Department of Nutrition Science, Purdue University, West Lafayette, IN 47907, USA.
School of Electrical and Computer Engineering, Purdue University, West Lafayette, IN 47907, USA.
Prev Med. 2021 Jul;148:106538. doi: 10.1016/j.ypmed.2021.106538. Epub 2021 Mar 30.
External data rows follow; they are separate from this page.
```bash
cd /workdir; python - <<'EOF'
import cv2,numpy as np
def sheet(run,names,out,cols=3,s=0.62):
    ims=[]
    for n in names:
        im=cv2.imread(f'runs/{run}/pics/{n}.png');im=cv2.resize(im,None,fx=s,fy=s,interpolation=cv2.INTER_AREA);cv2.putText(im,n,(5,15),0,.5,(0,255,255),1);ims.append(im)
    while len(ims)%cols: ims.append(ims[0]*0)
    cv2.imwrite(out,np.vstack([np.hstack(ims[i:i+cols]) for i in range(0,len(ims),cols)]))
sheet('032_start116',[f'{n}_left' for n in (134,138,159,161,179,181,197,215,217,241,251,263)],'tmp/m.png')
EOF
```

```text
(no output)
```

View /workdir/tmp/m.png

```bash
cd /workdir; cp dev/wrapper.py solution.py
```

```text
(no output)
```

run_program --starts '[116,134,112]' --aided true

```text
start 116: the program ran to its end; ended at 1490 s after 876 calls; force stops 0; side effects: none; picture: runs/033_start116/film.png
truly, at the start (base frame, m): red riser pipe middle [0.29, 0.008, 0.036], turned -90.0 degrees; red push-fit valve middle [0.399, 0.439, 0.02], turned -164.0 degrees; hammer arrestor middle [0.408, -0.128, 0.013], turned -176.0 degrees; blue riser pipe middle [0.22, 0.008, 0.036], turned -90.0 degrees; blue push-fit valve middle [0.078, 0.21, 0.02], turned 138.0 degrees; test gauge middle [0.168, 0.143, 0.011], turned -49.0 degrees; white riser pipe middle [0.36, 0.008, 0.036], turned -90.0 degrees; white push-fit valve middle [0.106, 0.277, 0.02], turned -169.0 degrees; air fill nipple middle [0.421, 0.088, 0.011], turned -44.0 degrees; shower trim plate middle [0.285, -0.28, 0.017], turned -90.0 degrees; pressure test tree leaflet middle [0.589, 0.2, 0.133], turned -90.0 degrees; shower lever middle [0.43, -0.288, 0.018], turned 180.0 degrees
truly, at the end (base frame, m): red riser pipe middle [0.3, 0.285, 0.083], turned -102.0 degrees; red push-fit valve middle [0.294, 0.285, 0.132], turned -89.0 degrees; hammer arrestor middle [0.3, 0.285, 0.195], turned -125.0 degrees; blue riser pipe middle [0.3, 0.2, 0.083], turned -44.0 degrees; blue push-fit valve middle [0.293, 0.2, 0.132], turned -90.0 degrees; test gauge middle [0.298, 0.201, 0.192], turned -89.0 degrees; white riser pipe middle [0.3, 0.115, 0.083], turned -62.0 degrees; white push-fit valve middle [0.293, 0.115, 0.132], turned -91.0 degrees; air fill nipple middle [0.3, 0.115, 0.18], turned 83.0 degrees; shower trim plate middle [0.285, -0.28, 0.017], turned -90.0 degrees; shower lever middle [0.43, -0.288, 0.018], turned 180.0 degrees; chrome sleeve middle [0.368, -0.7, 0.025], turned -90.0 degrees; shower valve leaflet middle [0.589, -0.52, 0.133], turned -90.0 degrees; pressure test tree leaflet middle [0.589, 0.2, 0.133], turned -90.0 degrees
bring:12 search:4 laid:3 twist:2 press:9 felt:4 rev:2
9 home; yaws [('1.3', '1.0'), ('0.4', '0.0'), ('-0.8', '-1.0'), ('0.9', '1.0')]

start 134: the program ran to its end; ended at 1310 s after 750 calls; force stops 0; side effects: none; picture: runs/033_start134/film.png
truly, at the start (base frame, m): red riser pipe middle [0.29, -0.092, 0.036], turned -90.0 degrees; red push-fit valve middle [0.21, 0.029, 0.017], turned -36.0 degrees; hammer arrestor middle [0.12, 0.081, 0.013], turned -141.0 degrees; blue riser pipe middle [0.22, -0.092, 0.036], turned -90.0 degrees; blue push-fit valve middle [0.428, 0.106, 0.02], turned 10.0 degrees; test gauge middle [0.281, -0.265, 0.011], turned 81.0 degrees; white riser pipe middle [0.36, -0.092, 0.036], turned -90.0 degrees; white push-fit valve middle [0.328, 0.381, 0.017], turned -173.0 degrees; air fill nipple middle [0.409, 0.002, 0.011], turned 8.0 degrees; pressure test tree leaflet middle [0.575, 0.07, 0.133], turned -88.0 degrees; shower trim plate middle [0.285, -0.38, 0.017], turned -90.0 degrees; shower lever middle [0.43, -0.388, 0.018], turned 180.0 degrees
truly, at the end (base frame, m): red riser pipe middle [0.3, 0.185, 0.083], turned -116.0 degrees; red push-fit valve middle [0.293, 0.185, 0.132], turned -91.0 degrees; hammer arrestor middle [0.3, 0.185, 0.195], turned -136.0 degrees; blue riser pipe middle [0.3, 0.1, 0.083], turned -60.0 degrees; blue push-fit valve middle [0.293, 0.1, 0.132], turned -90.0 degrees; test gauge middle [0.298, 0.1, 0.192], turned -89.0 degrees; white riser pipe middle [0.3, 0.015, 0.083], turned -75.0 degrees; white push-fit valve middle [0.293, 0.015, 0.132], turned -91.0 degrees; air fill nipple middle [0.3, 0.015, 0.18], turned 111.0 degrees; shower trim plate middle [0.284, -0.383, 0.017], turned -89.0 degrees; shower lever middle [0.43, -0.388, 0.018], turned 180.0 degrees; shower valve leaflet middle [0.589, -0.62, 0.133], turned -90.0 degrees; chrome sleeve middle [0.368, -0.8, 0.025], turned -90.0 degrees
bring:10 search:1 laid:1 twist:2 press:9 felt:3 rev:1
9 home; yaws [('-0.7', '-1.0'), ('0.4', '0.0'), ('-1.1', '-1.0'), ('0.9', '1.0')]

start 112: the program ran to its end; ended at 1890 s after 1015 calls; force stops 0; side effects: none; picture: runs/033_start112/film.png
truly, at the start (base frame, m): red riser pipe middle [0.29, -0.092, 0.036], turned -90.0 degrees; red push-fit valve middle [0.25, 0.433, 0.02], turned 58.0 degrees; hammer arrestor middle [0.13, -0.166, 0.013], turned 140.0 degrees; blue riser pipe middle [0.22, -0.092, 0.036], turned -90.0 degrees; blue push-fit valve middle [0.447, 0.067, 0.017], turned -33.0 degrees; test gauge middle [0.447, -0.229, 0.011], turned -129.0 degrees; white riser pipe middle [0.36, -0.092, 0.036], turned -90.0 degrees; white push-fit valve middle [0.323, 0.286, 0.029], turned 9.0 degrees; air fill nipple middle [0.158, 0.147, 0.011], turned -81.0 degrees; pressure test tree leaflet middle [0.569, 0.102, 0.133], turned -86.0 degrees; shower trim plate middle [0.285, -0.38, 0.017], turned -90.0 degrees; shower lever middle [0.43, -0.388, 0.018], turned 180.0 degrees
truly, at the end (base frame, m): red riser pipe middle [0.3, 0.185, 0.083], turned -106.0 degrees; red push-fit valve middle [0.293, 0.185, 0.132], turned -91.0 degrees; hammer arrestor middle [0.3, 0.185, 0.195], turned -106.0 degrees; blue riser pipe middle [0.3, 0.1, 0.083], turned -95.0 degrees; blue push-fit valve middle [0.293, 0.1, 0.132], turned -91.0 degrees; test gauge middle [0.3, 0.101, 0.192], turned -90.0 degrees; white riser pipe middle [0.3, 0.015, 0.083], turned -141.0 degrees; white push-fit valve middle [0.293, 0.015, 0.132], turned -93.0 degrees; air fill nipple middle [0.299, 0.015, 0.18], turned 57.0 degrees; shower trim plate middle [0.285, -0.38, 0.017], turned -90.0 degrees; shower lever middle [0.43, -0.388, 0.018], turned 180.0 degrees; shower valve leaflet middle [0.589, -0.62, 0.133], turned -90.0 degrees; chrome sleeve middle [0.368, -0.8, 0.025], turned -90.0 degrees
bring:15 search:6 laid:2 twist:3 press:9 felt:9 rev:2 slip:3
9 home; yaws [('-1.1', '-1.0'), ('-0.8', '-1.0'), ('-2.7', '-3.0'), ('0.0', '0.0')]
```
Few attempts have been made to incorporate multiple aspects of physical activity (PA) to classify patterns linked with health. Temporal PA patterns integrating time and activity counts were created to determine their association with health status. Accelerometry data from the National Health and Nutrition Examination Survey 2003-2006 was used to pattern PA counts and time of activity from 1999 adults with one weekday of activity. Dynamic time warping and kernel k-means clustering partitioned 4 participant clusters representing temporal PA patterns. Multivariate regression models determined associations between clusters and health status indicators and obesity, type 2 diabetes, and metabolic syndrome. Cluster 1 with a temporal PA pattern of the lowest activity counts reaching 4.8e cph from 6:00-23:00 was associated with higher body mass index (BMI) (β = 2.5 ± 0.6 kg/m, 95% CI: 1.0, 4.1), higher waist circumference (WC) (β = 6.4 ± 1.3 cm, 95% CI: 2.8, 10.0), and higher odds of obesity (OR: 2.4; 95% CI: 1.3, 4.4) compared with Cluster 3 with activity counts reaching 9.6e-1.2e cph between 16:00-21:00. Cluster 1 was also associated with higher BMI (β = 1.5 ± 0.5 kg/m, 95% CI: 0.1, 2.8) and WC (β = 3.6 ± 1.3 cm, 95% CI: 0.1, 7.0) compared to Cluster 4 with activity counts reaching 9.6e cph between 8:00-11:00. A Temporal PA pattern with the lowest PA counts had significantly higher mean BMI and WC compared to temporal PA patterns of higher activity counts performed early (8:00-11:00) or late (16:00-21:00) throughout the day. Temporal PA patterns appear to meaningfully link to health status.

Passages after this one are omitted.